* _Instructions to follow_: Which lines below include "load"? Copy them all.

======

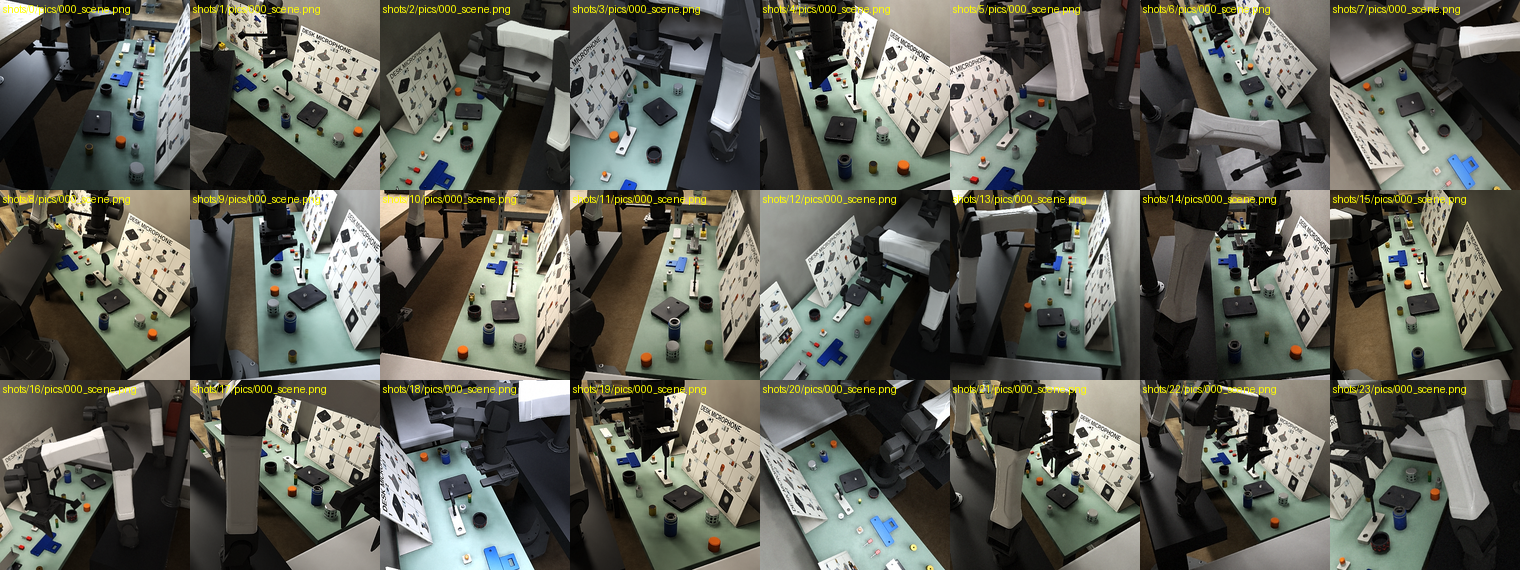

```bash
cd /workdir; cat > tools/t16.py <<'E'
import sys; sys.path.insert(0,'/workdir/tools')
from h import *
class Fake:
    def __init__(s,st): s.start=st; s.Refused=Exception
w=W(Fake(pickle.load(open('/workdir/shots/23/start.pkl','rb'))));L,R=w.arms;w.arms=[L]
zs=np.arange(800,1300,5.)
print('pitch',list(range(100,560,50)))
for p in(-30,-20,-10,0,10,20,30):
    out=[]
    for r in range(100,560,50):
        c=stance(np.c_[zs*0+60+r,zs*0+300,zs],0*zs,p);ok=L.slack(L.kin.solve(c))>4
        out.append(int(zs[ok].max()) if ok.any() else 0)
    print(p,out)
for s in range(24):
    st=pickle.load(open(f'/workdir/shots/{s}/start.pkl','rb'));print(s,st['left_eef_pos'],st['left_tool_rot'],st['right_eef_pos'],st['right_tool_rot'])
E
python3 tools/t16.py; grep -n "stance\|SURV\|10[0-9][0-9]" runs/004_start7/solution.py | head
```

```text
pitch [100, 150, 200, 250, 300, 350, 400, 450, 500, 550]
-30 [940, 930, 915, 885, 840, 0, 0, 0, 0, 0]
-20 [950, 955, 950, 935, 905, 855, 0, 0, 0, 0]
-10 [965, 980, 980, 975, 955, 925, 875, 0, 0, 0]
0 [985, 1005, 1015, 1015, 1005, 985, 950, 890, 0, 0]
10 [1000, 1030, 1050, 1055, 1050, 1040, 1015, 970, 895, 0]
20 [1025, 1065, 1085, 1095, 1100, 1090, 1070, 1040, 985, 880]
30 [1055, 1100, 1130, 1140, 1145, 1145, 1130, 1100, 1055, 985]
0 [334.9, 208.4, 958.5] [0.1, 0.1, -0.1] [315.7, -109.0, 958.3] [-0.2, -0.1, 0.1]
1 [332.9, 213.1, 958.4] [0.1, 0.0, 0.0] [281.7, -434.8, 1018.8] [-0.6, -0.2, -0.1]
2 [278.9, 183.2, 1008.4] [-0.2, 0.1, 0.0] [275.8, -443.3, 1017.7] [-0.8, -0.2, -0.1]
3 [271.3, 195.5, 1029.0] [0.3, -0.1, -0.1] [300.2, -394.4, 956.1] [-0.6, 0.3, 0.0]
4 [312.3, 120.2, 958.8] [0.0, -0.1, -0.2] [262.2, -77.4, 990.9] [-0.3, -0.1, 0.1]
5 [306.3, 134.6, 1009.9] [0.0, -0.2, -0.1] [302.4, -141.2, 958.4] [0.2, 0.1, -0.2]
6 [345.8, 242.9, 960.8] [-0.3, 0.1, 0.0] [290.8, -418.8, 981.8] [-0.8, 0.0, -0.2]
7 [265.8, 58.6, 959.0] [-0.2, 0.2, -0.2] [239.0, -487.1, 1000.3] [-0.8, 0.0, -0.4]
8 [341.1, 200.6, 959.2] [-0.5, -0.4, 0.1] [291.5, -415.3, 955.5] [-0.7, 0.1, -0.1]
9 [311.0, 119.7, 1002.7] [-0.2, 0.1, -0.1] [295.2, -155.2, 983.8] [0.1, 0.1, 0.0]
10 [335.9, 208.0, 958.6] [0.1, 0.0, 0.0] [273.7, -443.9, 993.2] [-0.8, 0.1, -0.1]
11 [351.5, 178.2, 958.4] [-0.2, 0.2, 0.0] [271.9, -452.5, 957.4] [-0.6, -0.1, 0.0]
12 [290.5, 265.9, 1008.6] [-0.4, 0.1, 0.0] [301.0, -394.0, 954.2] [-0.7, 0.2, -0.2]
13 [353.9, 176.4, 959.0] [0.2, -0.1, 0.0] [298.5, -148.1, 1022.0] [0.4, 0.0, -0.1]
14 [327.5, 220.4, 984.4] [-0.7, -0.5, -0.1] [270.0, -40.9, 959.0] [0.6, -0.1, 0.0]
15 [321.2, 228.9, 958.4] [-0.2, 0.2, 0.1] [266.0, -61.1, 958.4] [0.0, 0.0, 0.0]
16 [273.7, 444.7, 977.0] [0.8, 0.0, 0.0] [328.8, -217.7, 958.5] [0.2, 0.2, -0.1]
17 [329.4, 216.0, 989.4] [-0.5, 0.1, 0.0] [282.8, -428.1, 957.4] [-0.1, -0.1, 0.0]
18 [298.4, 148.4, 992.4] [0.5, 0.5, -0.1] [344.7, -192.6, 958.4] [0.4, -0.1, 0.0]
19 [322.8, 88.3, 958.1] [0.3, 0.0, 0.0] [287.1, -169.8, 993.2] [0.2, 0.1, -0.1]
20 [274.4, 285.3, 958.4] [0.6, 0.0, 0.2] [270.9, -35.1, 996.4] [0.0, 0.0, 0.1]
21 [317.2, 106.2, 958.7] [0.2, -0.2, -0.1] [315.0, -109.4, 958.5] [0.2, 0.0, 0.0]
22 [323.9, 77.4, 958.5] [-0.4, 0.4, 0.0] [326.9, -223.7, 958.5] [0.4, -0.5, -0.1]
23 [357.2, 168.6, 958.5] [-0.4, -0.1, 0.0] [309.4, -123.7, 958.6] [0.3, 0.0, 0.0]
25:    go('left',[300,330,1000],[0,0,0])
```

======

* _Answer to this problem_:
w=W(Fake(pickle.load(open('/workdir/shots/23/start.pkl','rb'))));L,R=w.arms;w.arms=[L]
    st=pickle.load(open(f'/workdir/shots/{s}/start.pkl','rb'));print(s,st['left_eef_pos'],st['left_tool_rot'],st['right_eef_pos'],st['right_tool_rot'])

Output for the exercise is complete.